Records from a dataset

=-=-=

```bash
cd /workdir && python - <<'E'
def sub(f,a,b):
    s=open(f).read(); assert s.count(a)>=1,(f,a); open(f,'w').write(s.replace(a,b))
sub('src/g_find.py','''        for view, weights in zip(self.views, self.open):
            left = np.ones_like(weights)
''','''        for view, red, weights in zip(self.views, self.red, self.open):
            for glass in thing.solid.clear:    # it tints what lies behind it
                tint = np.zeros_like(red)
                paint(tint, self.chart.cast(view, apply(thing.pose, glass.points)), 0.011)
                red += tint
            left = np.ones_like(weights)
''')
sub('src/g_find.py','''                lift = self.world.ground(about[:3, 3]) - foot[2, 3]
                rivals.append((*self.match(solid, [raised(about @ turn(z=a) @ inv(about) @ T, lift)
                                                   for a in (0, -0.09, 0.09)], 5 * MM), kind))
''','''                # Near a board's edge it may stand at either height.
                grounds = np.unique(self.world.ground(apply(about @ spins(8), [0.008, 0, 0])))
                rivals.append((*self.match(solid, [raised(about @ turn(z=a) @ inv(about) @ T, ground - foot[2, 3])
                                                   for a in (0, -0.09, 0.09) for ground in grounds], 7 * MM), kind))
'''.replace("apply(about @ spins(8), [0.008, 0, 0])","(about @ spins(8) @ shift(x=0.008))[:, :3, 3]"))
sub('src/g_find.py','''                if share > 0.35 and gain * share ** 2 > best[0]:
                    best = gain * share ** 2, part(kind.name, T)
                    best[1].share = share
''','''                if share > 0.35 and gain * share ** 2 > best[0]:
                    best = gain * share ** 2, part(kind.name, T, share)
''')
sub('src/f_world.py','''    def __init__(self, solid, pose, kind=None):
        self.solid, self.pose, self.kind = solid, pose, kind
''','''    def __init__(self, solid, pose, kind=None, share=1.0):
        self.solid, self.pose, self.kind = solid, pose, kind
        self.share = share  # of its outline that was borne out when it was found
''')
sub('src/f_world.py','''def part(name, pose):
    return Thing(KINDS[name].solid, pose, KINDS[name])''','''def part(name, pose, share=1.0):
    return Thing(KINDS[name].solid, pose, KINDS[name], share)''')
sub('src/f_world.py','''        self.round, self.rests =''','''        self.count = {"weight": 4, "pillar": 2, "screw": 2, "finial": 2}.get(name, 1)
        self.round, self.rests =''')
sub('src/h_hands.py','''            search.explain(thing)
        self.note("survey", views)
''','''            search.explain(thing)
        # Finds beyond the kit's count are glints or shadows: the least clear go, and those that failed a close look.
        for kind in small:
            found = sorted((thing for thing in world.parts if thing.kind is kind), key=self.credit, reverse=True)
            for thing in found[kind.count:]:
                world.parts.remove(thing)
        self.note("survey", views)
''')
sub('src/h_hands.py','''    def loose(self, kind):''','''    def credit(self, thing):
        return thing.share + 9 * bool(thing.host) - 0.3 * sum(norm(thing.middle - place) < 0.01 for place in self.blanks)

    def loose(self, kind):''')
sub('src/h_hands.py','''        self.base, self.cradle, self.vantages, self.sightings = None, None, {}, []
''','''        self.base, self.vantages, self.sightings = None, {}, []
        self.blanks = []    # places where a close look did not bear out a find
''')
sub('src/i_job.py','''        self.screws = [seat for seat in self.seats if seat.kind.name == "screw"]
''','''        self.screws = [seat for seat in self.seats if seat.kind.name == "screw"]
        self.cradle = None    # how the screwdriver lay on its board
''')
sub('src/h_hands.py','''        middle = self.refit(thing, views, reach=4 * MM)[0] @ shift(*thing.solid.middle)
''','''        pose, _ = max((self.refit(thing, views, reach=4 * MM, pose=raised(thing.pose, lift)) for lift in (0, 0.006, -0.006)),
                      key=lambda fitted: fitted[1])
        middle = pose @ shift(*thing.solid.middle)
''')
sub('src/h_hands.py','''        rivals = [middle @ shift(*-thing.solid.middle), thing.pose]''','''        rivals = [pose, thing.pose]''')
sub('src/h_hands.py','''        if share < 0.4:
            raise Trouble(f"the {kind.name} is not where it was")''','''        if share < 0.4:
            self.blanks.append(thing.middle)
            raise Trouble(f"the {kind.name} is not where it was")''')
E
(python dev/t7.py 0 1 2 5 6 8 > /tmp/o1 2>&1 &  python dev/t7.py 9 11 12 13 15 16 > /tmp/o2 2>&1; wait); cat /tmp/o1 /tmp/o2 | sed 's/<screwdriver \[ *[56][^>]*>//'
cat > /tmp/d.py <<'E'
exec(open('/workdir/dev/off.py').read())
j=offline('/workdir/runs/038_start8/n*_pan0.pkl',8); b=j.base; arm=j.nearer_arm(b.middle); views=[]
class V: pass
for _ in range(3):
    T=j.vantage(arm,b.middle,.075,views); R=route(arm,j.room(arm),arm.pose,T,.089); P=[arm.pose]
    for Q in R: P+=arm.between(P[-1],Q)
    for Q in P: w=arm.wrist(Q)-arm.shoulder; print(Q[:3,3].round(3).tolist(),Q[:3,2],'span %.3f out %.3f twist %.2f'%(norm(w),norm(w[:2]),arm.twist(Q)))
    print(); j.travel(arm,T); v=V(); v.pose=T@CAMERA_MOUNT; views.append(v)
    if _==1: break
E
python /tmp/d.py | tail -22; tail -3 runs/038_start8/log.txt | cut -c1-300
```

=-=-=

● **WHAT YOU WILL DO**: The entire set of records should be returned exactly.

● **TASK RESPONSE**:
```bash
cd /workdir && python - <<'E'
def sub(f,a,b):
    s=open(f).read(); assert s.count(a)>=1,(f,a); open(f,'w').write(s.replace(a,b))
sub('src/g_find.py','''        for view, weights in zip(self.views, self.open):
            left = np.ones_like(weights)
''','''        for view, red, weights in zip(self.views, self.red, self.open):
            for glass in thing.solid.clear:    # it tints what lies behind it
                tint = np.zeros_like(red)
                paint(tint, self.chart.cast(view, apply(thing.pose, glass.points)), 0.011)
                red += tint
            left = np.ones_like(weights)
''')
sub('src/g_find.py','''                lift = self.world.ground(about[:3, 3]) - foot[2, 3]
                rivals.append((*self.match(solid, [raised(about @ turn(z=a) @ inv(about) @ T, lift)
                                                   for a in (0, -0.09, 0.09)], 5 * MM), kind))
''','''                # Near a board's edge it may stand at either height.
                grounds = np.unique(self.world.ground(apply(about @ spins(8), [0.008, 0, 0])))
                rivals.append((*self.match(solid, [raised(about @ turn(z=a) @ inv(about) @ T, ground - foot[2, 3])
                                                   for a in (0, -0.09, 0.09) for ground in grounds], 7 * MM), kind))
'''.replace("apply(about @ spins(8), [0.008, 0, 0])","(about @ spins(8) @ shift(x=0.008))[:, :3, 3]"))
sub('src/g_find.py','''                if share > 0.35 and gain * share ** 2 > best[0]:
                    best = gain * share ** 2, part(kind.name, T)
                    best[1].share = share
''','''                if share > 0.35 and gain * share ** 2 > best[0]:
                    best = gain * share ** 2, part(kind.name, T, share)
''')
sub('src/f_world.py','''    def __init__(self, solid, pose, kind=None):
        self.solid, self.pose, self.kind = solid, pose, kind
''','''    def __init__(self, solid, pose, kind=None, share=1.0):
        self.solid, self.pose, self.kind = solid, pose, kind
        self.share = share  # of its outline that was borne out when it was found
''')
sub('src/f_world.py','''def part(name, pose):
    return Thing(KINDS[name].solid, pose, KINDS[name])''','''def part(name, pose, share=1.0):
    return Thing(KINDS[name].solid, pose, KINDS[name], share)''')
sub('src/f_world.py','''        self.round, self.rests =''','''        self.count = {"weight": 4, "pillar": 2, "screw": 2, "finial": 2}.get(name, 1)
        self.round, self.rests =''')
sub('src/h_hands.py','''            search.explain(thing)
        self.note("survey", views)
''','''            search.explain(thing)
        # Finds beyond the kit's count are glints or shadows: the least clear go, and those that failed a close look.
        for kind in small:
            found = sorted((thing for thing in world.parts if thing.kind is kind), key=self.credit, reverse=True)
            for thing in found[kind.count:]:
                world.parts.remove(thing)
        self.note("survey", views)
''')
sub('src/h_hands.py','''    def loose(self, kind):''','''    def credit(self, thing):
        return thing.share + 9 * bool(thing.host) - 0.3 * sum(norm(thing.middle - place) < 0.01 for place in self.blanks)

    def loose(self, kind):''')
sub('src/h_hands.py','''        self.base, self.cradle, self.vantages, self.sightings = None, None, {}, []
''','''        self.base, self.vantages, self.sightings = None, {}, []
        self.blanks = []    # places where a close look did not bear out a find
''')
sub('src/i_job.py','''        self.screws = [seat for seat in self.seats if seat.kind.name == "screw"]
''','''        self.screws = [seat for seat in self.seats if seat.kind.name == "screw"]
        self.cradle = None    # how the screwdriver lay on its board
''')
sub('src/h_hands.py','''        middle = self.refit(thing, views, reach=4 * MM)[0] @ shift(*thing.solid.middle)
''','''        pose, _ = max((self.refit(thing, views, reach=4 * MM, pose=raised(thing.pose, lift)) for lift in (0, 0.006, -0.006)),
                      key=lambda fitted: fitted[1])
        middle = pose @ shift(*thing.solid.middle)
''')
sub('src/h_hands.py','''        rivals = [middle @ shift(*-thing.solid.middle), thing.pose]''','''        rivals = [pose, thing.pose]''')
sub('src/h_hands.py','''        if share < 0.4:
            raise Trouble(f"the {kind.name} is not where it was")''','''        if share < 0.4:
            self.blanks.append(thing.middle)
            raise Trouble(f"the {kind.name} is not where it was")''')
E
(python dev/t7.py 0 1 2 5 6 8 > /tmp/o1 2>&1 &  python dev/t7.py 9 11 12 13 15 16 > /tmp/o2 2>&1; wait); cat /tmp/o1 /tmp/o2 | sed 's/<screwdriver \[ *[56][^>]*>//'
cat > /tmp/d.py <<'E'
exec(open('/workdir/dev/off.py').read())
j=offline('/workdir/runs/038_start8/n*_pan0.pkl',8); b=j.base; arm=j.nearer_arm(b.middle); views=[]
class V: pass
for _ in range(3):
    T=j.vantage(arm,b.middle,.075,views); R=route(arm,j.room(arm),arm.pose,T,.089); P=[arm.pose]
    for Q in R: P+=arm.between(P[-1],Q)
    for Q in P: w=arm.wrist(Q)-arm.shoulder; print(Q[:3,3].round(3).tolist(),Q[:3,2],'span %.3f out %.3f twist %.2f'%(norm(w),norm(w[:2]),arm.twist(Q)))
    print(); j.travel(arm,T); v=V(); v.pose=T@CAMERA_MOUNT; views.append(v)
    if _==1: break
E
python /tmp/d.py | tail -22; tail -3 runs/038_start8/log.txt | cut -c1-300
```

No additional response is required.